Thailand has taken very positive steps to enhance the training and hence capability of its field staff in MCS activities both on a national basis and also by hosting a regional (six State) MCS Training Course in July 2000. Further, Thailand have recently opened discussions with Malaysia to address fishing and MCS concerns of both States.

It is an aim of the Government to ensure compliance of its vessels in their activities outside Thai waters.


[81] For the purposes of this document it is suggested that licensing of subsistence fishers be without a fee of any sort, at least initially until the benefits of such a system become apparent.
[82] Endorsed by the FAO Committee on Fisheries in 1989, and updated in 1999.

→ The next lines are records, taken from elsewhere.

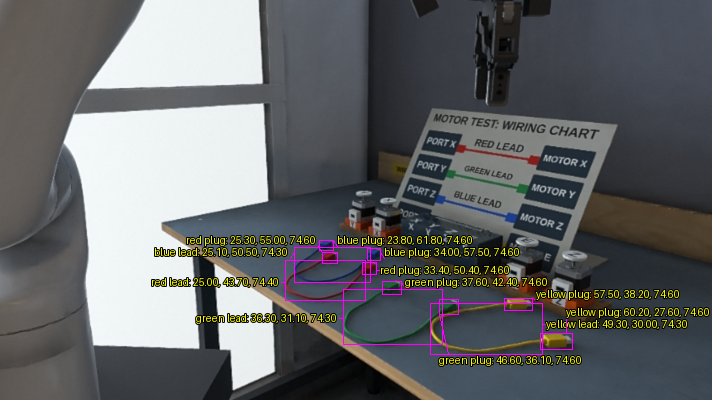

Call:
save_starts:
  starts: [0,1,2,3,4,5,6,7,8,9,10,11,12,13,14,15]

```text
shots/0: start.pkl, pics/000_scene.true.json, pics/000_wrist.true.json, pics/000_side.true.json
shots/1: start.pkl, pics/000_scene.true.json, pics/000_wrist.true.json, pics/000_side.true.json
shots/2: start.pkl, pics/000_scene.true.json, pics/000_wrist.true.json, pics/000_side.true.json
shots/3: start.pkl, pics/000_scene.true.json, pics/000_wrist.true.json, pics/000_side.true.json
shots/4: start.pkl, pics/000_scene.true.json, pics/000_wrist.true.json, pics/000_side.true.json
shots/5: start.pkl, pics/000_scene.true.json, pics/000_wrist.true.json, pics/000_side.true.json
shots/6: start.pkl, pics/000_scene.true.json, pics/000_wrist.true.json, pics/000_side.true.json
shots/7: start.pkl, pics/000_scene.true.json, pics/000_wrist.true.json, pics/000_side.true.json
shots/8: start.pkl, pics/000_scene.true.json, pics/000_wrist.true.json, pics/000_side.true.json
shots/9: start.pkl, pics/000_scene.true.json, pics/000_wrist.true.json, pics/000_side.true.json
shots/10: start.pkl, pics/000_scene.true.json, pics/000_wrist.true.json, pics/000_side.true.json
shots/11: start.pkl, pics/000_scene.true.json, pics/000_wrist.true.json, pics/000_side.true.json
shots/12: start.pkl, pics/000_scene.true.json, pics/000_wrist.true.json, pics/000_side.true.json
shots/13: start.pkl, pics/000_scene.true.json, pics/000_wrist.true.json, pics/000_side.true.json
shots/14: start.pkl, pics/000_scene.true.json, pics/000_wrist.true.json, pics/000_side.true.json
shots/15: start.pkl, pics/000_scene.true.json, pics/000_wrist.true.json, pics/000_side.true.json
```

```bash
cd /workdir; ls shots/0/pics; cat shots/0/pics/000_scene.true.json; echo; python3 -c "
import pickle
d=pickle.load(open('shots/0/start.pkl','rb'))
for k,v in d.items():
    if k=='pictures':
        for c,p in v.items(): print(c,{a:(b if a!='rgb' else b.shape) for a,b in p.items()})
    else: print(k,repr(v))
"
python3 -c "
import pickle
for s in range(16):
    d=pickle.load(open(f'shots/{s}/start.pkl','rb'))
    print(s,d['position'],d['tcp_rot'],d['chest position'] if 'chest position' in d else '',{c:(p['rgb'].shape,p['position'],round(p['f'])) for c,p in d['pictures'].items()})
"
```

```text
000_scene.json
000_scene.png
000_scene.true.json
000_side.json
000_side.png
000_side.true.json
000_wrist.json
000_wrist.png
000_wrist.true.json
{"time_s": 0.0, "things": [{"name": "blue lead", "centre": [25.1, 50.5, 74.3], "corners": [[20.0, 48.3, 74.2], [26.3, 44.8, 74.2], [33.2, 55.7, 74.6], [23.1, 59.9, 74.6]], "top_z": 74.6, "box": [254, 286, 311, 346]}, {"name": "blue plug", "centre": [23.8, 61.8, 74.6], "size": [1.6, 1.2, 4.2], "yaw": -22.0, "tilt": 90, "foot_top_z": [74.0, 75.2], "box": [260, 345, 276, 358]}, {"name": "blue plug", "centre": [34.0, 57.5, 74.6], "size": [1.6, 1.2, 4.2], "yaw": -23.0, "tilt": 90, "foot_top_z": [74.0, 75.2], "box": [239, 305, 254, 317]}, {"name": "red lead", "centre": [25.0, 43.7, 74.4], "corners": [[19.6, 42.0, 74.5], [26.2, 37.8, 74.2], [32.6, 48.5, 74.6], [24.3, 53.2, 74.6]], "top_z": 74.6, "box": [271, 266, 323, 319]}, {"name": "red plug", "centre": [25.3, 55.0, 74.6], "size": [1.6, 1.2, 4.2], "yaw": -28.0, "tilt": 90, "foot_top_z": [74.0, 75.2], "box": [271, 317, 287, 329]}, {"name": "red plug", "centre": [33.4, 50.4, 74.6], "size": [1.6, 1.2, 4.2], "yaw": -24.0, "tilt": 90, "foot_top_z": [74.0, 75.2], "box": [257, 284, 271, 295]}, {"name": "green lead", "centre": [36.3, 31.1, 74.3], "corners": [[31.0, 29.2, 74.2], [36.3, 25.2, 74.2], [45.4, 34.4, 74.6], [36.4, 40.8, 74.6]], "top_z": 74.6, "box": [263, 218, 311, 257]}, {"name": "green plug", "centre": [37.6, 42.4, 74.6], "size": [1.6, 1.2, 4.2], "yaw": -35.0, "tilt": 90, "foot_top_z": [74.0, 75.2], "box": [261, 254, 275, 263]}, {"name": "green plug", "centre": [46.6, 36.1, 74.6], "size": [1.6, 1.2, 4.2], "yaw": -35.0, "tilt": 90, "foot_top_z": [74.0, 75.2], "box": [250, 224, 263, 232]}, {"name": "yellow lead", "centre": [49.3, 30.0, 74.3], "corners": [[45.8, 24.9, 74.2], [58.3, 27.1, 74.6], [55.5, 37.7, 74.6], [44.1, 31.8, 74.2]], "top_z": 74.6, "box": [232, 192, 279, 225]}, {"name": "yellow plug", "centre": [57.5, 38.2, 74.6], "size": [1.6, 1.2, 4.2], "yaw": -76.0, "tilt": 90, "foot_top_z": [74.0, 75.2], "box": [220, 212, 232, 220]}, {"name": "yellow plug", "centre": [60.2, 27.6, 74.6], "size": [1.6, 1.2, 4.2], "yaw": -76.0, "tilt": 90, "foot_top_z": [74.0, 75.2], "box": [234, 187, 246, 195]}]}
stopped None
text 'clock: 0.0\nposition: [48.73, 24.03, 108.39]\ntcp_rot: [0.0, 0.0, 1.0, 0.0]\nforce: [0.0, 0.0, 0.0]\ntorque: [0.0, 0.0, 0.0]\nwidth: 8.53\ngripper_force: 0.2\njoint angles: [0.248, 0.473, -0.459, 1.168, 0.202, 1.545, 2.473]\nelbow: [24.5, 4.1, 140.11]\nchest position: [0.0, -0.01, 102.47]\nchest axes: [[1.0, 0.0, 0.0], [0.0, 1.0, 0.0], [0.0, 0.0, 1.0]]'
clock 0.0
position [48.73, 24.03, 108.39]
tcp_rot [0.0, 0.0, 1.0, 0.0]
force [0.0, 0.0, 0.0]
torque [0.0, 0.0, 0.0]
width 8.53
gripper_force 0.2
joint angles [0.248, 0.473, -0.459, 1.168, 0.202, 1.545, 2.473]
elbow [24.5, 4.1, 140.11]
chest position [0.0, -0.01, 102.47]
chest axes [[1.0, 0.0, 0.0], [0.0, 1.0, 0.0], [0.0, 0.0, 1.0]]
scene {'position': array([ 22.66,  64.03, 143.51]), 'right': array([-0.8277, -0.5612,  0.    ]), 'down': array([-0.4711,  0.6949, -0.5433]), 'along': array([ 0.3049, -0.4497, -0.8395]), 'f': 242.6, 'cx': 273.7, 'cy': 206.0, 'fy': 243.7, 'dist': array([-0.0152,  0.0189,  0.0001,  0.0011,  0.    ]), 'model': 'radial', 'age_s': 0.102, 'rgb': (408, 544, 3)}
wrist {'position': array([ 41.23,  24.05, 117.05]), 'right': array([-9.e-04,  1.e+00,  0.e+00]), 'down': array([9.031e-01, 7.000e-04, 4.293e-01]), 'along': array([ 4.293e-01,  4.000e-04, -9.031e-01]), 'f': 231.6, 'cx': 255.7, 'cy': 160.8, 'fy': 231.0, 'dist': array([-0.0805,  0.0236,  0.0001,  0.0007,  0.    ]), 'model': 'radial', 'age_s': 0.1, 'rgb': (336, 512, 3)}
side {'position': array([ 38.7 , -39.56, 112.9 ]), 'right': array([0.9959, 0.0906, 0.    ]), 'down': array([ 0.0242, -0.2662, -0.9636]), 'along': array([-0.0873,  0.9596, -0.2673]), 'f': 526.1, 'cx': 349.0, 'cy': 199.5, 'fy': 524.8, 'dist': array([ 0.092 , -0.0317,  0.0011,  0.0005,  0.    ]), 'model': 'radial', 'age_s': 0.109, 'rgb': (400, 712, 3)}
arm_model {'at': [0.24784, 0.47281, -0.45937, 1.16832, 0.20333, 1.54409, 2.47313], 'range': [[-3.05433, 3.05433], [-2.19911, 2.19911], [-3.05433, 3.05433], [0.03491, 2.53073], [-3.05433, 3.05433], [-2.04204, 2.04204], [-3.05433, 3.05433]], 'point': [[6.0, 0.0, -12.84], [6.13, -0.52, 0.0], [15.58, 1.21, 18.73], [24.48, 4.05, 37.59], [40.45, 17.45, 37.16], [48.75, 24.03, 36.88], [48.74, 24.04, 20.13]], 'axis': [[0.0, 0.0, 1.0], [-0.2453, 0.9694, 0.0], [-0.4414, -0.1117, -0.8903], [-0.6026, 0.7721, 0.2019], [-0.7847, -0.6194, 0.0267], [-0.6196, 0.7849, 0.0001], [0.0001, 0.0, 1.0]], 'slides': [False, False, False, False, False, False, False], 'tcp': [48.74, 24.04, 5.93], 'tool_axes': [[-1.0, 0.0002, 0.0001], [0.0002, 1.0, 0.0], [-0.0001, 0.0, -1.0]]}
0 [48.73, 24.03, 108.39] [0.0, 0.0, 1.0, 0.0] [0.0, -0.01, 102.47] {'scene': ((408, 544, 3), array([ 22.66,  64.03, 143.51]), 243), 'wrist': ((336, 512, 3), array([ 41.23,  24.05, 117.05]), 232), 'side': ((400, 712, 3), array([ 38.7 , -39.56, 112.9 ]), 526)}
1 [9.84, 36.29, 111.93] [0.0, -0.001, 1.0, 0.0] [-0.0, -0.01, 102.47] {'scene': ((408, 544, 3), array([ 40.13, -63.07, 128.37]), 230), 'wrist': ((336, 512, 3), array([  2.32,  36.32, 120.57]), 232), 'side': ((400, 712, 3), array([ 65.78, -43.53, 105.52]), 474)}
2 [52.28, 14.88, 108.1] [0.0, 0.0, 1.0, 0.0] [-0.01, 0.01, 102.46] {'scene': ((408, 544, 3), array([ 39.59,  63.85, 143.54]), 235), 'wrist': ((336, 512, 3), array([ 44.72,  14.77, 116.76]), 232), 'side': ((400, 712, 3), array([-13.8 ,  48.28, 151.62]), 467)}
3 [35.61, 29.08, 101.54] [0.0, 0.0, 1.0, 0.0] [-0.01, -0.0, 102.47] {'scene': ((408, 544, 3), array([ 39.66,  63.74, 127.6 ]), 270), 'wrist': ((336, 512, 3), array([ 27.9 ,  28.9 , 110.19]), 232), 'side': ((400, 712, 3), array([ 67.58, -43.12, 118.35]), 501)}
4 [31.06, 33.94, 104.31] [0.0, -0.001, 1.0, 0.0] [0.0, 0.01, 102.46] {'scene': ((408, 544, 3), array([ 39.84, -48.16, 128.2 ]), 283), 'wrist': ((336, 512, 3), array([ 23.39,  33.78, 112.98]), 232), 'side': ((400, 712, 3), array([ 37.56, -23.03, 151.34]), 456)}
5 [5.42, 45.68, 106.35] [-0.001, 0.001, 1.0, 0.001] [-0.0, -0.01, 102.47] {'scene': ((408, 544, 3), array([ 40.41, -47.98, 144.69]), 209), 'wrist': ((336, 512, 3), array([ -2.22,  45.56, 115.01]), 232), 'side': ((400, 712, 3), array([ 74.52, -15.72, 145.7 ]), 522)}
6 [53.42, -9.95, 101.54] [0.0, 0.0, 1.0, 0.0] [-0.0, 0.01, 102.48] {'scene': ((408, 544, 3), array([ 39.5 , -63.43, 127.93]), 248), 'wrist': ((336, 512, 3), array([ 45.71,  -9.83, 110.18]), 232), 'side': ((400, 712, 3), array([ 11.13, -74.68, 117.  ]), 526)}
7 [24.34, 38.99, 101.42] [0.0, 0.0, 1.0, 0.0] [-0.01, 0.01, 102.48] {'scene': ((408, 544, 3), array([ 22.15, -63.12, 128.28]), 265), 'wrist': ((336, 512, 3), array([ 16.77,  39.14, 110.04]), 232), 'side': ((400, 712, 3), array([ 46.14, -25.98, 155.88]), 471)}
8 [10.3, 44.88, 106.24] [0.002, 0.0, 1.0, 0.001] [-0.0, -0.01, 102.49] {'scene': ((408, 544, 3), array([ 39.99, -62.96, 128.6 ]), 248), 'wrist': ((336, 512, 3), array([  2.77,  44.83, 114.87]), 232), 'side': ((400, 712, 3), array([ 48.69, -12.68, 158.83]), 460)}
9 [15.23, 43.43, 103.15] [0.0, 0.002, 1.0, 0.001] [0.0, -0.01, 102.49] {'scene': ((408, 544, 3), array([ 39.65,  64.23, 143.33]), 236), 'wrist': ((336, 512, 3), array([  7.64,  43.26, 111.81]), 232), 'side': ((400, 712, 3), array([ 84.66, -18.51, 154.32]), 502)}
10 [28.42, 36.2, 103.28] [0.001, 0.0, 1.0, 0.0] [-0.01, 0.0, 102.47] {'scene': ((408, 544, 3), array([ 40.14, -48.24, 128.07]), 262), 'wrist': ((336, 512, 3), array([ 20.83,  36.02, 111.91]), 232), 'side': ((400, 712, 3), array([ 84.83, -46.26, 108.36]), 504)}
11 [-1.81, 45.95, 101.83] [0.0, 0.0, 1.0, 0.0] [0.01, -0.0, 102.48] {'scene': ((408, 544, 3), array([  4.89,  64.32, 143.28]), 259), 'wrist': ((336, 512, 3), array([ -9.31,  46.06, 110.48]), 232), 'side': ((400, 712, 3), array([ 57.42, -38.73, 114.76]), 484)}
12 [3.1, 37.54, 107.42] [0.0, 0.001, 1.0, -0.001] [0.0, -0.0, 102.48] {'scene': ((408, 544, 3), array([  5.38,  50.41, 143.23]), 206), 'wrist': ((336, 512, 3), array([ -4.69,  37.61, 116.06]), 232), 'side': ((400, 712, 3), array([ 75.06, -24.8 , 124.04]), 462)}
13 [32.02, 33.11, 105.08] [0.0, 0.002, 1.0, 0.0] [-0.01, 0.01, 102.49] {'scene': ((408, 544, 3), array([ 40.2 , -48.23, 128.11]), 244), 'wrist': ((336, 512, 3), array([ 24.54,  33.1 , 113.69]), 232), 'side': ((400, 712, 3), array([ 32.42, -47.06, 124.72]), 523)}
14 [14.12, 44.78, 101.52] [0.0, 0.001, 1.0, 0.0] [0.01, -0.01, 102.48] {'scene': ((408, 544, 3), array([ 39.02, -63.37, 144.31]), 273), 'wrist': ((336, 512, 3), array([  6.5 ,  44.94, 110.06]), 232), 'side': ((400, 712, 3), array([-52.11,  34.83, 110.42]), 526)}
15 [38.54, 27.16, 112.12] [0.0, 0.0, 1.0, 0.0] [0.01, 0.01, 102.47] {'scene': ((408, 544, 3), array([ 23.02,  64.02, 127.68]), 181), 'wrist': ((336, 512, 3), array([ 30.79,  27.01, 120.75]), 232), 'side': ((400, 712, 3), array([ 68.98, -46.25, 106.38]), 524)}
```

[83] Salehan (2000). Also see Annex J.
[84] The potential for regional and other international cooperation on developing and implementing standards for vessel registration has already been noted with regard to the common terms and conditions that apply for FFA foreign licensing (Section 5.1).
[85] The World Bank, ADB and AusAID Coral Reef Rehabilitation and Management Program, a US$263 million, three phased 15 year program is pilot testing coastal radar in Take Bone Rate in South Sulawesi and also in Padaido in Irian Jaya in the year 2001.
[86] FAO (1998).
[87] Paraphrased from: Coventry (1991).